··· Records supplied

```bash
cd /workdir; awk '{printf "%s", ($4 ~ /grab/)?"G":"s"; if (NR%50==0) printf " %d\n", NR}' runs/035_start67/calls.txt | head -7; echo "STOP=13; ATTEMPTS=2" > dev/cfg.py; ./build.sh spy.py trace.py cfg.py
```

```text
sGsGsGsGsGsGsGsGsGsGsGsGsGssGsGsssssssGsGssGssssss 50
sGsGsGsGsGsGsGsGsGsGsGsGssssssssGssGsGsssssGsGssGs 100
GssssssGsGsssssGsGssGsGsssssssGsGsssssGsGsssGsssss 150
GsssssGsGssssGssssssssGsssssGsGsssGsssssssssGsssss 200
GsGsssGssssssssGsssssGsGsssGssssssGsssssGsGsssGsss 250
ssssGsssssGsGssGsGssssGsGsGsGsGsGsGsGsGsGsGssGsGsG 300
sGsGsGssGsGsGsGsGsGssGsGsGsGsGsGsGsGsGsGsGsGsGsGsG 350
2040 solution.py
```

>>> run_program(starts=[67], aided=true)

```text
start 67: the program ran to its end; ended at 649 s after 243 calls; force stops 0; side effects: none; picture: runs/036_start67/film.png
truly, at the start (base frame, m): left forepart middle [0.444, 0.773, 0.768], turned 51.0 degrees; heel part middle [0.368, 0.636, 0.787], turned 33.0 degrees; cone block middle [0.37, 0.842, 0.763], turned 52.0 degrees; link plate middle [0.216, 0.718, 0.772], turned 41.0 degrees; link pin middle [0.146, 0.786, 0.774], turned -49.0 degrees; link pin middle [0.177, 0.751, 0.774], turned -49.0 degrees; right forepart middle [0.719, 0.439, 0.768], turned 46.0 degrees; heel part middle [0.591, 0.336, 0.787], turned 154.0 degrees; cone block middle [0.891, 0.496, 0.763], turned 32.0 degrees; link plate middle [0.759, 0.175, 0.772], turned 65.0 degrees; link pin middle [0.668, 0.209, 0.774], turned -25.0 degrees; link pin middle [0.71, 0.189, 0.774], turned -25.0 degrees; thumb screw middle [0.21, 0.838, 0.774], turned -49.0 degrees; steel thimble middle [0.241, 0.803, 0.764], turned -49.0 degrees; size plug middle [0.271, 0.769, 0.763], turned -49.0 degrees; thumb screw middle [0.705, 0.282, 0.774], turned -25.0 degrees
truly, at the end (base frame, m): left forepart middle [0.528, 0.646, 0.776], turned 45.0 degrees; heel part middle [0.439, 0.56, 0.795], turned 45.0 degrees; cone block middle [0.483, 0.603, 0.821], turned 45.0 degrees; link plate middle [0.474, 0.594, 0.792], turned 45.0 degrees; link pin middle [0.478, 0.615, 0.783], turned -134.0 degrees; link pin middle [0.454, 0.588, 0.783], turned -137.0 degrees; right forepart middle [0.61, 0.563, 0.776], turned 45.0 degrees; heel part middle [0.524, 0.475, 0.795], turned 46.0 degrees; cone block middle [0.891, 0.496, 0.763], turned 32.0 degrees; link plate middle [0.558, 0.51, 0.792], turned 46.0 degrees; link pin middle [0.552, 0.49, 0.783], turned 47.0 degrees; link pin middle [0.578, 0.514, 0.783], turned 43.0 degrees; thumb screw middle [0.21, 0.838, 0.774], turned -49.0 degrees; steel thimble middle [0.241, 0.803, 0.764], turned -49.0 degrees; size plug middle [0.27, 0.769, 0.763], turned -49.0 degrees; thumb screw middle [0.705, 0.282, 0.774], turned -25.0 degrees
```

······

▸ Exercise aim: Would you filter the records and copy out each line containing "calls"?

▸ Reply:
cd /workdir; awk '{printf "%s", ($4 ~ /grab/)?"G":"s"; if (NR%50==0) printf " %d\n", NR}' runs/035_start67/calls.txt | head -7; echo "STOP=13; ATTEMPTS=2" > dev/cfg.py; ./build.sh spy.py trace.py cfg.py
start 67: the program ran to its end; ended at 649 s after 243 calls; force stops 0; side effects: none; picture: runs/036_start67/film.png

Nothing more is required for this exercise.